Because of their toxicity, it is not surprising that the immune system of multicellular eukaryotes uses ROS as weapons to kill bacteria. When bacteria enter a tissue, the inflammatory response is turned on and phagocytes (neutrophils and macrophages) are recruited to the site of infection 5. These cells, whose cytoplasm is filled with lysosomal granules containing a variety of bactericidal and digestive enzymes 6, 7, are able to engulf bacteria. After phagocytosis, the phagosome and the granules fuse, forming a phagolysosome 6, 7. Then, high levels of ROS (O 2 •– and H 2O 2) are produced in a phenomenon known as “oxidative burst” 6– 8, strongly contributing to the killing of the bacterium.
Hypochlorous acid, an oxidative weapon to combat invading bacteria
In neutrophils, ROS production induces the release of myeloperoxidase (MPO), a glycoprotein stored in the phagocyte granules, into the phagolysosome. This enzyme converts H 2O 2 and chloride into hypochlorous acid (HOCl) 5, a strong oxidant (E 0’ [HOCl/Cl –] = 1.28 V) that is also the active ingredient of household bleach, the most widely used disinfectant. HOCl is extremely effective and reacts with most macromolecules, including lipids, cholesterol, NADH, nucleotides, and proteins 9– 11. In contrast to H 2O 2, which can diffuse through membranes 12 and has a substantially longer lifetime (10 µs; 13), HOCl acts rapidly and locally, with a lifetime of ~0.1 µs 14 and a short diffusion length in vivo (0.03 µm when it reacts with cysteines and methionines 15).
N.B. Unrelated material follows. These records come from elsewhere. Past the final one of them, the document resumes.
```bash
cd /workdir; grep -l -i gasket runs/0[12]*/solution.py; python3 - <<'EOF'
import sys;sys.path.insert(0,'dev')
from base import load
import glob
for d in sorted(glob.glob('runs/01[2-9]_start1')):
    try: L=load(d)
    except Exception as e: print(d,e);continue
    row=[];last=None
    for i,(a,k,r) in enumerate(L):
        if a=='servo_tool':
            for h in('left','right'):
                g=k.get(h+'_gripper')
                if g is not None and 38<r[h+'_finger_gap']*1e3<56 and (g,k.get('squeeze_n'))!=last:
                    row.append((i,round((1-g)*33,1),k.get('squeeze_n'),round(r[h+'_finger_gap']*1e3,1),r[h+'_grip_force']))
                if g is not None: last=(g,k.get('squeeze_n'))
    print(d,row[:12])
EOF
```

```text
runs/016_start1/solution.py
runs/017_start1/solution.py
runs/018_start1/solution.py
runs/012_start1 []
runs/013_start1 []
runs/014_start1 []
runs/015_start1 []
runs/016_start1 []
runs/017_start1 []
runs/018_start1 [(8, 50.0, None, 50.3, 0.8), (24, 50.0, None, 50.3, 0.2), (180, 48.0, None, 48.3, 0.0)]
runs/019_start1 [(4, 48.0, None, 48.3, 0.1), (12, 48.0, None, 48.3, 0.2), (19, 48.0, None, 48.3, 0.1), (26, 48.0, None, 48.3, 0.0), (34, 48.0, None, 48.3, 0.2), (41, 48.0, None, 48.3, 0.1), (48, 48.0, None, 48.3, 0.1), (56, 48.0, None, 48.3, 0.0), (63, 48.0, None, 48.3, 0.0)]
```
Thus, by catalyzing the conversion of long-lived, diffusible H 2O 2 into locally confined HOCl, MPO contributes to the prevention of collateral tissue damage during oxidative burst, allowing the specific targeting of the engulfed bacterial pathogen 14.
Proteins are favorite HOCl targets
Although HOCl targets all cellular components, proteins, because of their reactivity and high abundance, are thought to be its primary target. The oxidation of amino acid side-chains in proteins ( Figure 1) can cause the loss of secondary or tertiary structure, thereby impacting protein stability and activity. HOCl reacts extremely quickly (k≈ 3 × 10 7 M –1. s –1) with sulfur-containing residues (cysteines and methionines) 10, 11, 16. Cysteine thiols are first rapidly chlorinated to form a sulfenyl chloride, an unstable intermediate that can react with water to form a sulfenic acid (R-SOH) ( Figure 1). Most sulfenic acids are highly unstable (half-life in minutes 17) and either react with a cysteine thiol present in the vicinity to form a disulfide, whose formation is in principle reversible by the action of an oxidoreductase like thioredoxin 18, or are further oxidized to sulfinic (R-SO 2H) and sulfonic (R-SO 3H) acids ( Figure 1), two irreversible modifications that typically cause protein inactivation and degradation. Degrossoli and co-workers showed that exposure of bacteria to the oxidant mixture released during phagocytosis causes a rapid and massive oxidation of thiols 19, 20. By taking advantage of fluorescent redox-sensitive protein probes expressed by the engulfed bacteria, they highlighted the critical role of MPO-generated HOCl in the toxic oxidizing cocktail released by immune cells 19.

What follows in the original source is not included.